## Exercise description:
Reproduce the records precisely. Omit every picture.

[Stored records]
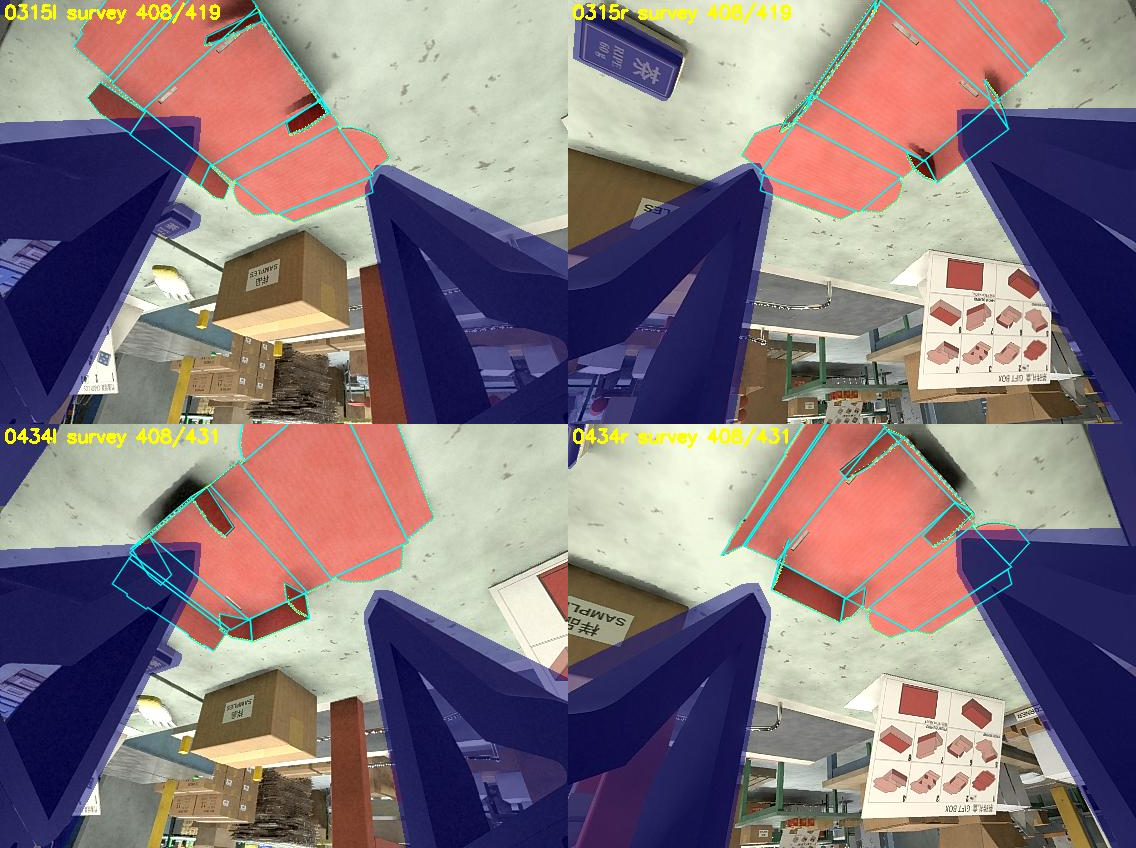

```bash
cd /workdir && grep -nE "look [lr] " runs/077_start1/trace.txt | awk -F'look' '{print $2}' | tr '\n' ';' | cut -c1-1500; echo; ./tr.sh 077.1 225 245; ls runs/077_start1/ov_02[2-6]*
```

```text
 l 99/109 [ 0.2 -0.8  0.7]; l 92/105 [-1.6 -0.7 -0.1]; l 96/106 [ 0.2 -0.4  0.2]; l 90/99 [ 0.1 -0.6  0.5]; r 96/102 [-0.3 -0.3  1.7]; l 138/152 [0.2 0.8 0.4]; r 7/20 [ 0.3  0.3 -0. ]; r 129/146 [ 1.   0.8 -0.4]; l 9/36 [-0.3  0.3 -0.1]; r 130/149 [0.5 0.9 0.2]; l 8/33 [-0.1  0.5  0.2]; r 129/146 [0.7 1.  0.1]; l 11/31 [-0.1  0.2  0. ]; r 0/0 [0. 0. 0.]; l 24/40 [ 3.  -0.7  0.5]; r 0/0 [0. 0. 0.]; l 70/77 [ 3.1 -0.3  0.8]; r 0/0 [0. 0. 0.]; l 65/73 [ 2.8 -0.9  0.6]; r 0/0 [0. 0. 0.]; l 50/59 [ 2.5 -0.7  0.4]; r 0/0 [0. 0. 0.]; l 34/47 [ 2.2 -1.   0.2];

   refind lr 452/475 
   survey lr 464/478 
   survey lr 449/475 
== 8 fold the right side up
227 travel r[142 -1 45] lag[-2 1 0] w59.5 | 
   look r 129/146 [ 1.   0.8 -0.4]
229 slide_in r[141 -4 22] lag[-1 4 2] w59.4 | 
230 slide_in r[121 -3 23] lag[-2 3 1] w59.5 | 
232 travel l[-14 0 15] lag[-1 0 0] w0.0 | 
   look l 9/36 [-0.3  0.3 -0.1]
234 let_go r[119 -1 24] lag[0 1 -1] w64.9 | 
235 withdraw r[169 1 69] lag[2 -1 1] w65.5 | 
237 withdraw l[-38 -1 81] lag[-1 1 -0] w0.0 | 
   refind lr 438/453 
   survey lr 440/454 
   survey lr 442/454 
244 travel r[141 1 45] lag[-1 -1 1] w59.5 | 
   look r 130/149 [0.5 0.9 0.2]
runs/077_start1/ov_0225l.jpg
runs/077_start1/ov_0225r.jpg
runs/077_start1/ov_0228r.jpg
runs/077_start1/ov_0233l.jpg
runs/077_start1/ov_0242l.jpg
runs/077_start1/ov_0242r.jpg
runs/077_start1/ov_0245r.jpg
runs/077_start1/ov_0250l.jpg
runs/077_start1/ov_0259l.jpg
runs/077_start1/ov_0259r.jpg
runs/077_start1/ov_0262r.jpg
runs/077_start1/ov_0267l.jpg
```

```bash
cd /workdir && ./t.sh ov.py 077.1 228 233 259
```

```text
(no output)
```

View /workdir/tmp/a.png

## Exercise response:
```bash
cd /workdir && grep -nE "look [lr] " runs/077_start1/trace.txt | awk -F'look' '{print $2}' | tr '\n' ';' | cut -c1-1500; echo; ./tr.sh 077.1 225 245; ls runs/077_start1/ov_02[2-6]*
```

```text
 l 99/109 [ 0.2 -0.8  0.7]; l 92/105 [-1.6 -0.7 -0.1]; l 96/106 [ 0.2 -0.4  0.2]; l 90/99 [ 0.1 -0.6  0.5]; r 96/102 [-0.3 -0.3  1.7]; l 138/152 [0.2 0.8 0.4]; r 7/20 [ 0.3  0.3 -0. ]; r 129/146 [ 1.   0.8 -0.4]; l 9/36 [-0.3  0.3 -0.1]; r 130/149 [0.5 0.9 0.2]; l 8/33 [-0.1  0.5  0.2]; r 129/146 [0.7 1.  0.1]; l 11/31 [-0.1  0.2  0. ]; r 0/0 [0. 0. 0.]; l 24/40 [ 3.  -0.7  0.5]; r 0/0 [0. 0. 0.]; l 70/77 [ 3.1 -0.3  0.8]; r 0/0 [0. 0. 0.]; l 65/73 [ 2.8 -0.9  0.6]; r 0/0 [0. 0. 0.]; l 50/59 [ 2.5 -0.7  0.4]; r 0/0 [0. 0. 0.]; l 34/47 [ 2.2 -1.   0.2];

   refind lr 452/475 
   survey lr 464/478 
   survey lr 449/475 
== 8 fold the right side up
227 travel r[142 -1 45] lag[-2 1 0] w59.5 | 
   look r 129/146 [ 1.   0.8 -0.4]
229 slide_in r[141 -4 22] lag[-1 4 2] w59.4 | 
230 slide_in r[121 -3 23] lag[-2 3 1] w59.5 | 
232 travel l[-14 0 15] lag[-1 0 0] w0.0 | 
   look l 9/36 [-0.3  0.3 -0.1]
234 let_go r[119 -1 24] lag[0 1 -1] w64.9 | 
235 withdraw r[169 1 69] lag[2 -1 1] w65.5 | 
237 withdraw l[-38 -1 81] lag[-1 1 -0] w0.0 | 
   refind lr 438/453 
   survey lr 440/454 
   survey lr 442/454 
244 travel r[141 1 45] lag[-1 -1 1] w59.5 | 
   look r 130/149 [0.5 0.9 0.2]
runs/077_start1/ov_0225l.jpg
runs/077_start1/ov_0225r.jpg
runs/077_start1/ov_0228r.jpg
runs/077_start1/ov_0233l.jpg
runs/077_start1/ov_0242l.jpg
runs/077_start1/ov_0242r.jpg
runs/077_start1/ov_0245r.jpg
runs/077_start1/ov_0250l.jpg
runs/077_start1/ov_0259l.jpg
runs/077_start1/ov_0259r.jpg
runs/077_start1/ov_0262r.jpg
runs/077_start1/ov_0267l.jpg
```

```bash
cd /workdir && ./t.sh ov.py 077.1 228 233 259
```

```text
(no output)
```

View /workdir/tmp/a.png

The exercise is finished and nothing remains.